The sound of our horses' feet had brought Father Ferdinand to the terrace; and there was a bland smile upon his lip, which told us at once that he had good tidings in store for our welcome.

"She is better, my brother; she is better," he said, taking Monsieur de Villardin's hand as he dismounted. "I trust that all danger is over."

"Thank God!" cried the Duke, and without staying to ask more, he strode on towards his daughter's apartments. I looked after him with no small feelings of interest, and, to tell the truth, I would fain have accompanied him to see the dear little girl who had twined herself round my heart by so many strange ties. As I gazed, however, towards the great staircase, down which from a high window the sun was shining so strongly as almost to dazzle my eyes, I suddenly thought I saw a beautiful boy of four or five years of age cross the end of the staircase and disappear in the passages beyond.

Father Ferdinand was standing beside me, asking me a number of kindly questions concerning myself and Monsieur de Villardin, and I turned to him with some surprise as the boy passed across; but he seemed to have seen nothing; and, doubting my senses, I answered his questions without taking any farther notice, quite sure that if such a being as I fancied I had beheld was in the château, I should soon see him again. I had many a question to ask in return; and he repaid the account I gave of all my adventures, by a fuller detail of what had occurred at Virmont than I had yet received, and by a sketch of the quiet life he had been passing at Dumont with his young charge, of whom he spoke in terms of the most unmingled affection and tenderness.

In about an hour the good priest was called to Monsieur de Villardin; and, although I was somewhat fatigued, I proceeded to visit all my old haunts about the house, with feelings which, I suppose, every one must have experienced on returning, after a long absence, to scenes in which events of deep and lasting interest had taken place. Everything, however, was exactly as I had left it; the very furniture seemed standing in the same places; and, as I went from room to room, nothing would have told me that I had been absent more than five days, instead of five years, from Dumont, except the many changes in my own bosom, which formed a strange contrast with the unaltered situation of everything around me.

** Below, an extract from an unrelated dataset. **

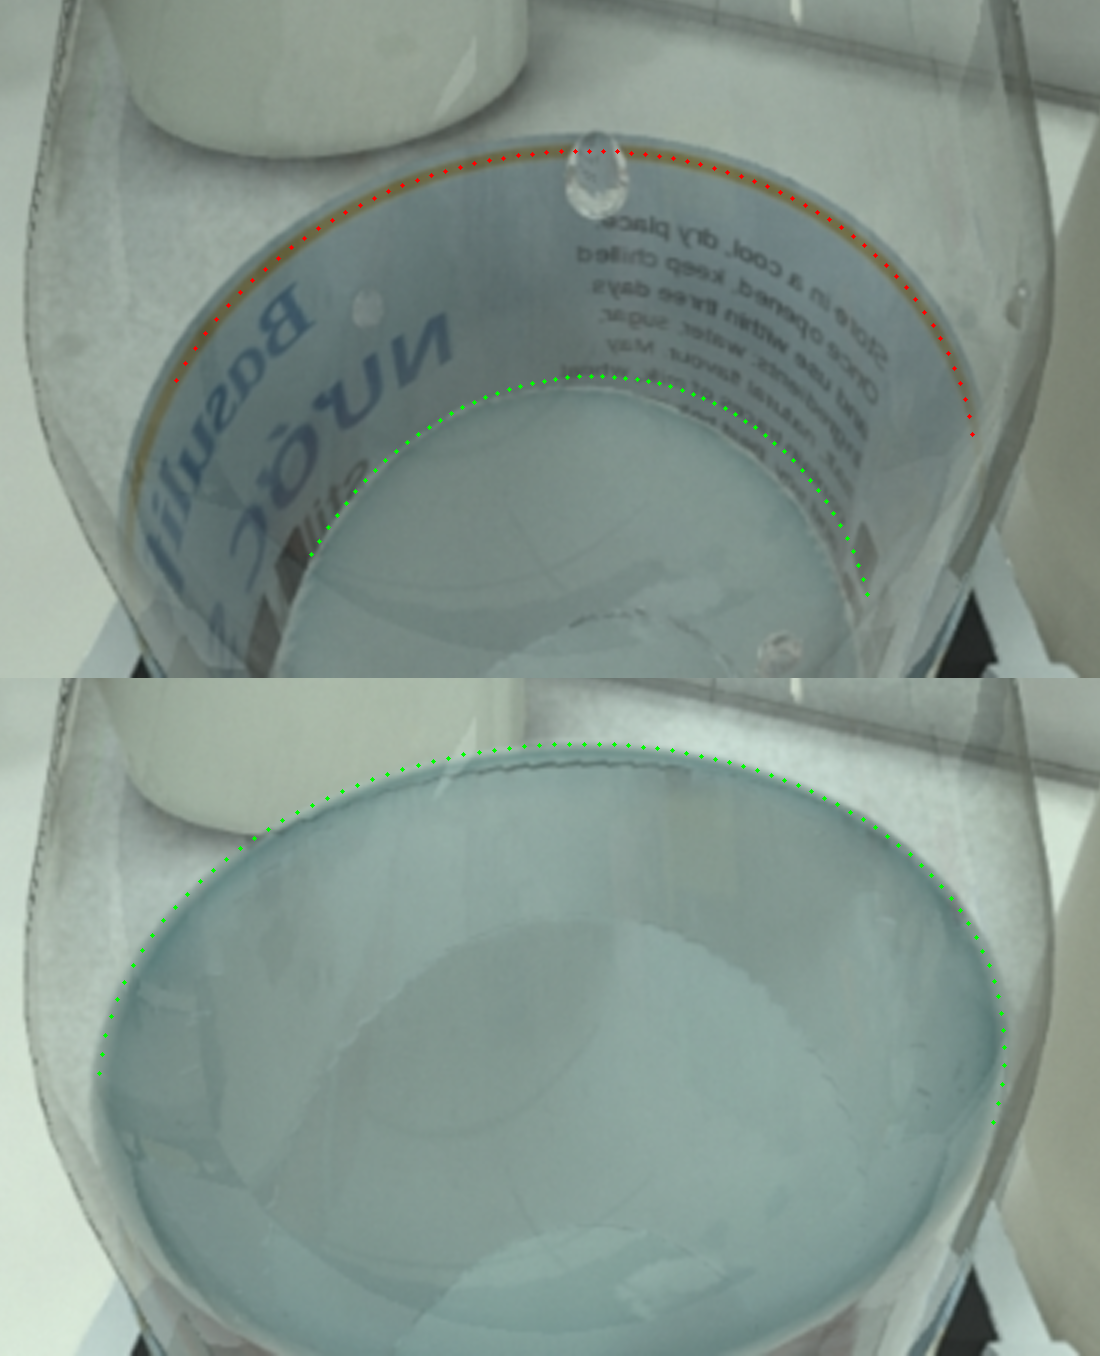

As almost all the old servants had accompanied us to Virmont, it was not so long since I had seen them; but I was glad to find that even the time I had been absent had only served to make them welcome my return with the greater pleasure, and, from the kind and yet respectful manner in which they crowded round me, and inquired after my health and happiness, I could almost have fancied myself the young heir returning to his father's house, after some long and perilous expedition. My old friend, Jerome, seemed particularly delighted, and related, with tears in his eyes, how all the household had been affected when they heard that I had been killed on the terrace at Virmont.

In reply to my questions concerning his nephew, he informed me, with joy and pride, that good Jacques Marlot had fully justified me in saving him from the gallows, and had made a happy transition from the state of an indifferent printer to that of a steady, wealthy, respectable farmer. He would be delighted to see me, he added, and to show me all the thriving children with which the good-tempered brunette he had taken to his bosom had blessed his fireside since last I saw him. Promising to go down and pay him a visit the next day, I left the good old man, and returned to the library, intending to wait there for Monsieur de Villardin. I found him there, however, already; and, as he was in conversation with Father Ferdinand, I was immediately about to withdraw, when he beckoned me into the room, saying, with a smile, "A fair lady has been asking for you, De Juvigny, and will not be satisfied till you pay her a visit. Your playfellow has not forgotten you, I can assure you."

I expressed, of course, how delighted I should be to see her; and the Duke immediately led me up to Laura's apartments, where I found her stretched upon a sofa, a good deal changed, it is true, and pale and languid from the illness she had lately undergone. She was still, however, a lively, sweet girl of little more than twelve years old, and, with the same affectionate familiarity in which we had always lived, she put her arms round me whenever I approached, and kissed my cheek as I bent over her.

Monsieur de Villardin smiled. "You see, Laura," he said, "as I told you, he has grown a great man since you saw him, and you must now call him Monsieur le Baron de Juvigny."

"No, no," replied she, half angrily; "he shall never be anything but John Hall with me--the same John Hall who saved my life, and who saved your life, papa."